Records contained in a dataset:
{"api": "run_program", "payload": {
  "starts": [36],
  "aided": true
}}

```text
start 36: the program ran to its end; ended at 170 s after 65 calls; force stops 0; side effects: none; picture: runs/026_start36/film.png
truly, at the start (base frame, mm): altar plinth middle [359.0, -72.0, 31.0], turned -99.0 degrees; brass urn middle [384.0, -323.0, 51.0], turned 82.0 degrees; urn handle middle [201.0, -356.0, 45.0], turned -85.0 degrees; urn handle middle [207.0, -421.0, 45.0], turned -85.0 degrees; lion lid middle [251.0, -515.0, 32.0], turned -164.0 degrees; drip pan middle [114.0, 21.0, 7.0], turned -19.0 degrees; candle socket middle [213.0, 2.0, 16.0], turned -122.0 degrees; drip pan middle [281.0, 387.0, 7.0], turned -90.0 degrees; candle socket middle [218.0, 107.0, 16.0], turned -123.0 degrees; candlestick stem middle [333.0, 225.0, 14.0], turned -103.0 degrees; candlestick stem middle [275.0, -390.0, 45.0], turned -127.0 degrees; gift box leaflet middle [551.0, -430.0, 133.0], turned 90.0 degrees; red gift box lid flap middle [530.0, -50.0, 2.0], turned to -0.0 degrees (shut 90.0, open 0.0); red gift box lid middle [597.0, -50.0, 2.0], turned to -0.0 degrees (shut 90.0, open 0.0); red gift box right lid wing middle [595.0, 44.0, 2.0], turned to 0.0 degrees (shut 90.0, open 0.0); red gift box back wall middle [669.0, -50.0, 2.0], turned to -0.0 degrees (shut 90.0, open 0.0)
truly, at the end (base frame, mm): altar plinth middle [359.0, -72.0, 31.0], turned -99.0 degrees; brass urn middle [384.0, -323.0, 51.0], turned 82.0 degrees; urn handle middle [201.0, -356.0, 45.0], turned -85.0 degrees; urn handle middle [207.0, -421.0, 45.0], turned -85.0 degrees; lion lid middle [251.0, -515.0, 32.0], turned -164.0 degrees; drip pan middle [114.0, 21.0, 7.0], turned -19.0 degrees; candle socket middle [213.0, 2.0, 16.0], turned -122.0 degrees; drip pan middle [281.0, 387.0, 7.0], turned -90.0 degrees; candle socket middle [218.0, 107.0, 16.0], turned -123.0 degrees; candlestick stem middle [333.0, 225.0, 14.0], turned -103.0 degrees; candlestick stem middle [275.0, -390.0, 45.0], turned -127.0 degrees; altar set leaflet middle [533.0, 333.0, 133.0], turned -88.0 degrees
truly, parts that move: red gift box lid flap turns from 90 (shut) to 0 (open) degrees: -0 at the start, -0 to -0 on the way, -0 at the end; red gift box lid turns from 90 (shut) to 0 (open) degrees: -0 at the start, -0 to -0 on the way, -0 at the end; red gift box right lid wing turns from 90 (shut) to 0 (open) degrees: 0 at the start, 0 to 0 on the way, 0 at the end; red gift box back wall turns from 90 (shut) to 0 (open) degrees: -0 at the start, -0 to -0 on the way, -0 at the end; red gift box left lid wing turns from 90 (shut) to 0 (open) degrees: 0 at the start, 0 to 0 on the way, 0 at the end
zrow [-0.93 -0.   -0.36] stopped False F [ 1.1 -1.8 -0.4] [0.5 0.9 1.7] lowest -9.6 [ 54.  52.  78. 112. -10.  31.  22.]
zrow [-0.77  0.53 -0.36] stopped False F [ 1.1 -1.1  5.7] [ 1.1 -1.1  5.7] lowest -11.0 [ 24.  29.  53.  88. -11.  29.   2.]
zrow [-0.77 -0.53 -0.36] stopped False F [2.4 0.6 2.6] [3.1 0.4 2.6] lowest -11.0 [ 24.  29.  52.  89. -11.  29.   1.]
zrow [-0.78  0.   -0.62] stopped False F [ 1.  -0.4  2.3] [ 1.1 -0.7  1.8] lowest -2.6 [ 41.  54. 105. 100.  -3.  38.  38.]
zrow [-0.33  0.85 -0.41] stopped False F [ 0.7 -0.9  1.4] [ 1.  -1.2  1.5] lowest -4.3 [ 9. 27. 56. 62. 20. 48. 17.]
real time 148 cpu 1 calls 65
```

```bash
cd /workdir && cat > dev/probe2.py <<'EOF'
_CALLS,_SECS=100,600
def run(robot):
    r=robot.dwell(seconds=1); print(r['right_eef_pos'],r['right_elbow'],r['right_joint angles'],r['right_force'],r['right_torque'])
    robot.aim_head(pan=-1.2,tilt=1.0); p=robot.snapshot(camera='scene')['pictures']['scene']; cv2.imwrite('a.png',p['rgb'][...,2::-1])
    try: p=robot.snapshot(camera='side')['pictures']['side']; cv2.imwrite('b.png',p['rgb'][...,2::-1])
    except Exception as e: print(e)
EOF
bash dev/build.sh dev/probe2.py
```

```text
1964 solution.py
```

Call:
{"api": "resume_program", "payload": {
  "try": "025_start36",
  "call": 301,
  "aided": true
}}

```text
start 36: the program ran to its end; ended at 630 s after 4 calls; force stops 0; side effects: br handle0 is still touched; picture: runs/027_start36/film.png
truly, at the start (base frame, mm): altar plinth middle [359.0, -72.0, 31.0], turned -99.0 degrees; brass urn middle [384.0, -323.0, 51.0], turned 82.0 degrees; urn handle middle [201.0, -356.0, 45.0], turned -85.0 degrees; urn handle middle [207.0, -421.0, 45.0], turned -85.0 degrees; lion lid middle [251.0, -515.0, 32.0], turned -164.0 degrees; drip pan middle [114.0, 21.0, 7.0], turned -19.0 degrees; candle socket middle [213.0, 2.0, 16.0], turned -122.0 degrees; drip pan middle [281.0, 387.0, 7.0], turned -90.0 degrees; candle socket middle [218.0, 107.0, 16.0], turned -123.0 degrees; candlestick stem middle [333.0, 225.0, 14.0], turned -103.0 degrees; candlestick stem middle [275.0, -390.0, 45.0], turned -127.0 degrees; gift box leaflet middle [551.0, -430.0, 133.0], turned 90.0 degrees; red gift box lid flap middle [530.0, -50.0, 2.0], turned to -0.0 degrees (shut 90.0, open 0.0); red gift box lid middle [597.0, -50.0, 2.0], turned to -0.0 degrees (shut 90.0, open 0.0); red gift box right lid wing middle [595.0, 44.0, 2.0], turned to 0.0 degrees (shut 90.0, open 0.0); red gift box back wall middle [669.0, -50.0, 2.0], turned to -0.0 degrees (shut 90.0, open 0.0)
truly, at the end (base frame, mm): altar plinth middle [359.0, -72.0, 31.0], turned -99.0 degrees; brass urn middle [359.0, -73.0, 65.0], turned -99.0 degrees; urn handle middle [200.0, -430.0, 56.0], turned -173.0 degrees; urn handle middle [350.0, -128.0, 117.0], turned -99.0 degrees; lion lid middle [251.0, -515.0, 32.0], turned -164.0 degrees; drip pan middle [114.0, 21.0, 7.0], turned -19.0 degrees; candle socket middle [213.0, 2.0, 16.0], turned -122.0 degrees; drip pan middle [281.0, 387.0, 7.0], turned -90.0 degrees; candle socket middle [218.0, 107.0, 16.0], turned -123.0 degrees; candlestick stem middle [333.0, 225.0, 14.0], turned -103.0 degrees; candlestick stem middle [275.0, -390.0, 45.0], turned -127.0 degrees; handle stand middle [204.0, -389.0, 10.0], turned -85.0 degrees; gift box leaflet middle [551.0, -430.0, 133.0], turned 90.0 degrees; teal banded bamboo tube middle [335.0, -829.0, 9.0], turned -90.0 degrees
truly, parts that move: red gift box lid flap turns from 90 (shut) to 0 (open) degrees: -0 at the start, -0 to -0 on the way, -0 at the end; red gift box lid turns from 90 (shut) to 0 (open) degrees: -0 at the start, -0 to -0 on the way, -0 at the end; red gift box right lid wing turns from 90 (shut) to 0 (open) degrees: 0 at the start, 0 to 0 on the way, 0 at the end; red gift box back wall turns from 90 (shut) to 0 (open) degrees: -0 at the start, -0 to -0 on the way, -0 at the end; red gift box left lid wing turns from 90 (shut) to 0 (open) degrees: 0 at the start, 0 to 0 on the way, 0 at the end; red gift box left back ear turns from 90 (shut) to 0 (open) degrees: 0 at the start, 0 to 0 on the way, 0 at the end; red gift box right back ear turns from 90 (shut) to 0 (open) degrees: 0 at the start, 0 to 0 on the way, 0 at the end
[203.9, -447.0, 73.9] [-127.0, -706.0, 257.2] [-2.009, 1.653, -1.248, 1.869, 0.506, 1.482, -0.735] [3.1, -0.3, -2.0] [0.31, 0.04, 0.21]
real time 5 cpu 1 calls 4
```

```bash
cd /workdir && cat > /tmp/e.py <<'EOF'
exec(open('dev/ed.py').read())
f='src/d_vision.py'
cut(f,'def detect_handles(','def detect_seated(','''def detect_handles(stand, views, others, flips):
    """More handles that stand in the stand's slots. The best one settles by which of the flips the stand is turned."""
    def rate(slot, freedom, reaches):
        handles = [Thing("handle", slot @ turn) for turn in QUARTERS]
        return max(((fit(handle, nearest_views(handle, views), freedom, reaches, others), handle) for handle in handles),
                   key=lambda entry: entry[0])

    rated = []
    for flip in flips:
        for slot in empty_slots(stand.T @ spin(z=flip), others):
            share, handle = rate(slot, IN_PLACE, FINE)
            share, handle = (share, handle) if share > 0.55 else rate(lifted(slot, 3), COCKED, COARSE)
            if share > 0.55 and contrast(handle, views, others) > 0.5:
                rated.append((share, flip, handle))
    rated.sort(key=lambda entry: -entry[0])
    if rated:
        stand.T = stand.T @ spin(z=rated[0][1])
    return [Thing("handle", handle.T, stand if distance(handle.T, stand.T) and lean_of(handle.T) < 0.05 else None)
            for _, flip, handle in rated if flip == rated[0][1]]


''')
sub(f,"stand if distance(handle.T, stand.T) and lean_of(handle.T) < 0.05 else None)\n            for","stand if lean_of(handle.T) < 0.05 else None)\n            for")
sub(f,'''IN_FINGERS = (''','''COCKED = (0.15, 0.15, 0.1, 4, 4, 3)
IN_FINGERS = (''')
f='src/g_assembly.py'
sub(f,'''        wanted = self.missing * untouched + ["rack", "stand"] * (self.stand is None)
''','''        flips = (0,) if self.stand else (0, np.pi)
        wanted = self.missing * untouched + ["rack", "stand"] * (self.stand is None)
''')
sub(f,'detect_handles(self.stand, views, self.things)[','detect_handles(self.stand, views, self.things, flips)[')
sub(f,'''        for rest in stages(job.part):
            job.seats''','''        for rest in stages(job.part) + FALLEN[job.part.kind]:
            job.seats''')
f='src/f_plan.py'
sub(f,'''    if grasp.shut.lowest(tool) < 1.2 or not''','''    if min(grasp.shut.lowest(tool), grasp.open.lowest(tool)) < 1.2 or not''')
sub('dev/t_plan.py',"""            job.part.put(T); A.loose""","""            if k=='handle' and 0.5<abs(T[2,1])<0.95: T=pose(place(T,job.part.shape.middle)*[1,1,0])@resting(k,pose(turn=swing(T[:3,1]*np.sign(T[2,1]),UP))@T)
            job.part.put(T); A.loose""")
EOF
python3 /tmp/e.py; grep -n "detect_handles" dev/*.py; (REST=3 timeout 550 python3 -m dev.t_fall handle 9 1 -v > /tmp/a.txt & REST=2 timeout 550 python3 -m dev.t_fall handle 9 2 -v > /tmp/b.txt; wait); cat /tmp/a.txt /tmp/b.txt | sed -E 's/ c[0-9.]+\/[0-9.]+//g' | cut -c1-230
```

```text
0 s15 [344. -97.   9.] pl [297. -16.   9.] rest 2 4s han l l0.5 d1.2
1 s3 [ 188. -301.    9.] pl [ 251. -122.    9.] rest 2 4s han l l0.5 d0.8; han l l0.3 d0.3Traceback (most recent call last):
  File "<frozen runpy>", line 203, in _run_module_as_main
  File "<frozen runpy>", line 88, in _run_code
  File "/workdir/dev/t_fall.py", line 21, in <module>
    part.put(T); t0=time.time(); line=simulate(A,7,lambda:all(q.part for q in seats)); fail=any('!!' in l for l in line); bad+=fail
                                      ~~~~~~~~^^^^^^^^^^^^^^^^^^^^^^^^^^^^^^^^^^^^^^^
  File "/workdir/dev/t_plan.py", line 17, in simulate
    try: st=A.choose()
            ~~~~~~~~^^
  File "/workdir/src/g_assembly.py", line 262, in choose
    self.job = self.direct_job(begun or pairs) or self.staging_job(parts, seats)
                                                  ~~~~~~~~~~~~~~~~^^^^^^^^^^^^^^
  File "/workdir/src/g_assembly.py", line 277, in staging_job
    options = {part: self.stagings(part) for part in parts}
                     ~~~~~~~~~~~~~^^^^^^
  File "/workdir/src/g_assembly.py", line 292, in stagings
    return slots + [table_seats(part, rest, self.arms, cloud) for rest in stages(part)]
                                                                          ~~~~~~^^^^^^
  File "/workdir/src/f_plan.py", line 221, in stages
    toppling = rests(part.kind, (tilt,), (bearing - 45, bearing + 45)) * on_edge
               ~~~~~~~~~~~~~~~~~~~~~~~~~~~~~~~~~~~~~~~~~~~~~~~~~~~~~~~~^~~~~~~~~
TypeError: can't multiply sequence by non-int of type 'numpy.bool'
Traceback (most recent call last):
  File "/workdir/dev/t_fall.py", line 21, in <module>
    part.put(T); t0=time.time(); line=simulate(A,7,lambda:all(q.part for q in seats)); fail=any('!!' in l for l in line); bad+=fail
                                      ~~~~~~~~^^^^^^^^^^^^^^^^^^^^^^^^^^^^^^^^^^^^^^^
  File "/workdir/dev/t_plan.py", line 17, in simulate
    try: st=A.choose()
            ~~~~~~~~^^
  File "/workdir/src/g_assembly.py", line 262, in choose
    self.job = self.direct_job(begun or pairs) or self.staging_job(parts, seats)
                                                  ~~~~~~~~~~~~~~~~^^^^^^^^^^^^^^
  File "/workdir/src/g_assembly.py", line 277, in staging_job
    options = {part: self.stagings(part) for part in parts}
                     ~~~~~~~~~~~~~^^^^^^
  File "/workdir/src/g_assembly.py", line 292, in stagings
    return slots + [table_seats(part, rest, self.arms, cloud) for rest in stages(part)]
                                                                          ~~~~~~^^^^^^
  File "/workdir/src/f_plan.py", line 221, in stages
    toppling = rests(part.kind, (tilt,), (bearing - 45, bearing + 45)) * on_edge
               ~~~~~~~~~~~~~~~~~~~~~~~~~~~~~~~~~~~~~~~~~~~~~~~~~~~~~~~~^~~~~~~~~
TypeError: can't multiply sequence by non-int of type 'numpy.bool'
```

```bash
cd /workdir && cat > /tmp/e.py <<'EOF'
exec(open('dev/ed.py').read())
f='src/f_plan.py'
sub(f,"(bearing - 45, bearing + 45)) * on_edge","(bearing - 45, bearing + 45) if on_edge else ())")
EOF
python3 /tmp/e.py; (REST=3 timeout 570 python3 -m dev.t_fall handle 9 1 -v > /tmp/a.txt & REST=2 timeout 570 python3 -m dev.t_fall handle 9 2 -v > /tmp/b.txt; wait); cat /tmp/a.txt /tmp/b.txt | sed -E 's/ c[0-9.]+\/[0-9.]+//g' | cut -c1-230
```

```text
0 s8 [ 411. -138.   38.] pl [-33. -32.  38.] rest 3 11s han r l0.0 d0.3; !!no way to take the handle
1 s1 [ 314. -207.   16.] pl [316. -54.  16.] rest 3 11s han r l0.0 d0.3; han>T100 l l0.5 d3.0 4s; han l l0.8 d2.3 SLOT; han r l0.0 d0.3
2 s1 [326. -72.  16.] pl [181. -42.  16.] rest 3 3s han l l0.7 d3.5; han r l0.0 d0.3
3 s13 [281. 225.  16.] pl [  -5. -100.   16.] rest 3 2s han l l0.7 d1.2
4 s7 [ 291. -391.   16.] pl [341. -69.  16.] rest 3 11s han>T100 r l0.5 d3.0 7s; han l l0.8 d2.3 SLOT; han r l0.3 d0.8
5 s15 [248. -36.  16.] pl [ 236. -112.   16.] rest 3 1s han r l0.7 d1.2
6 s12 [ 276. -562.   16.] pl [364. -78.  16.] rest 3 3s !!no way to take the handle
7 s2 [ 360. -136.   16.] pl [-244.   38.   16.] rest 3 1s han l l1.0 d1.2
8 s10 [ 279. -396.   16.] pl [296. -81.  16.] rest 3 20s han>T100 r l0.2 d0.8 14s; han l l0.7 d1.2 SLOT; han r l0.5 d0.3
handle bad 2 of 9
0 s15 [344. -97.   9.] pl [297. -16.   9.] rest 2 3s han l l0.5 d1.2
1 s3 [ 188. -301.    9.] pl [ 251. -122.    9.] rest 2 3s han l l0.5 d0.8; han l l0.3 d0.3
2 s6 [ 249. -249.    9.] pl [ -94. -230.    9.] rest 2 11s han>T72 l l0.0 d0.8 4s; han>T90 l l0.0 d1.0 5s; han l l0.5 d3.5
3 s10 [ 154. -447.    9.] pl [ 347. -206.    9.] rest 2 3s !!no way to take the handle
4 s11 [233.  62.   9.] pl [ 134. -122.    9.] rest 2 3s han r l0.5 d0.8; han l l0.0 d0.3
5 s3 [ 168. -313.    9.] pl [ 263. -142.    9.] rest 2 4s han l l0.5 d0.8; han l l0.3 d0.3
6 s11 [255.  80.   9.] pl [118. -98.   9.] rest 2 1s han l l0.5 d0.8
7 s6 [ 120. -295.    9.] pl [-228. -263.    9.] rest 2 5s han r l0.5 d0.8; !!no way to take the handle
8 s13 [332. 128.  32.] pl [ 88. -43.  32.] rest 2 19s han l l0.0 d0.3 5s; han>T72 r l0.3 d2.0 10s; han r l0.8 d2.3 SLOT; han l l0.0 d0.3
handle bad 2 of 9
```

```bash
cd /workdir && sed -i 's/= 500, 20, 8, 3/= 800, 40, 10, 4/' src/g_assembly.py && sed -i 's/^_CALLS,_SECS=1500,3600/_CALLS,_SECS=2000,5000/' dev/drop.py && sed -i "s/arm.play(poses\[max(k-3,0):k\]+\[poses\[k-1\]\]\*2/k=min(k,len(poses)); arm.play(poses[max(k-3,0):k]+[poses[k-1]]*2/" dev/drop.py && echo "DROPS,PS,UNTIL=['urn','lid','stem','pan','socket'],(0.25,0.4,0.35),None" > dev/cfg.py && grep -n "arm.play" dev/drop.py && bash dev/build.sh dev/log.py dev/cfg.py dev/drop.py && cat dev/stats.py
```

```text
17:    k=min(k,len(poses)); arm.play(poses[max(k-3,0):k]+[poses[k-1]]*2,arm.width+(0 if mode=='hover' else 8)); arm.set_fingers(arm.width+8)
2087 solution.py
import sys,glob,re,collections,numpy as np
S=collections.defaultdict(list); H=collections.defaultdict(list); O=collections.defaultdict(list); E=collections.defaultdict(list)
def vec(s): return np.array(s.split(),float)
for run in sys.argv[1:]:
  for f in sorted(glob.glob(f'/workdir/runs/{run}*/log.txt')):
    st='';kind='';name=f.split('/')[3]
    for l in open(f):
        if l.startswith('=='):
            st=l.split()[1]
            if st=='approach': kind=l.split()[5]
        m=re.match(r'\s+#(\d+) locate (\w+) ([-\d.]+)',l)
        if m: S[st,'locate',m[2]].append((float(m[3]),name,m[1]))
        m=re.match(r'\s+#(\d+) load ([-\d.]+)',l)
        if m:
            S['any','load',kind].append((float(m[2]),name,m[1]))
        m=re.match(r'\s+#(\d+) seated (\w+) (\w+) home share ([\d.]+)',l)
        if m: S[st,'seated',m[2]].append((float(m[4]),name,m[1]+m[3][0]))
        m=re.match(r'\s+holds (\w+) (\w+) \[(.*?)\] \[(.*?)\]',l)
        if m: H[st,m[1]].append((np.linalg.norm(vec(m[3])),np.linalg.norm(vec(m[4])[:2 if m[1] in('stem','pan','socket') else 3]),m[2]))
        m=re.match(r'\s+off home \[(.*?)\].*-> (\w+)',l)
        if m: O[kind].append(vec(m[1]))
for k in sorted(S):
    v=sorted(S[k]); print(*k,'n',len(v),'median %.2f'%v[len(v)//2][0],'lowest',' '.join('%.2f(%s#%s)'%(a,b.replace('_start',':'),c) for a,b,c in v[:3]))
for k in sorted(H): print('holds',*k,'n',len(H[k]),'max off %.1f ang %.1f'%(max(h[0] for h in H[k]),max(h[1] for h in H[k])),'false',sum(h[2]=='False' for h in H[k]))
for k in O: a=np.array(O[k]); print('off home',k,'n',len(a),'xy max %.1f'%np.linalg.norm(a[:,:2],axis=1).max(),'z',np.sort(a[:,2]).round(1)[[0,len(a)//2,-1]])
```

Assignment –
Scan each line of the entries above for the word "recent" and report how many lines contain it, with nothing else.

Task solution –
2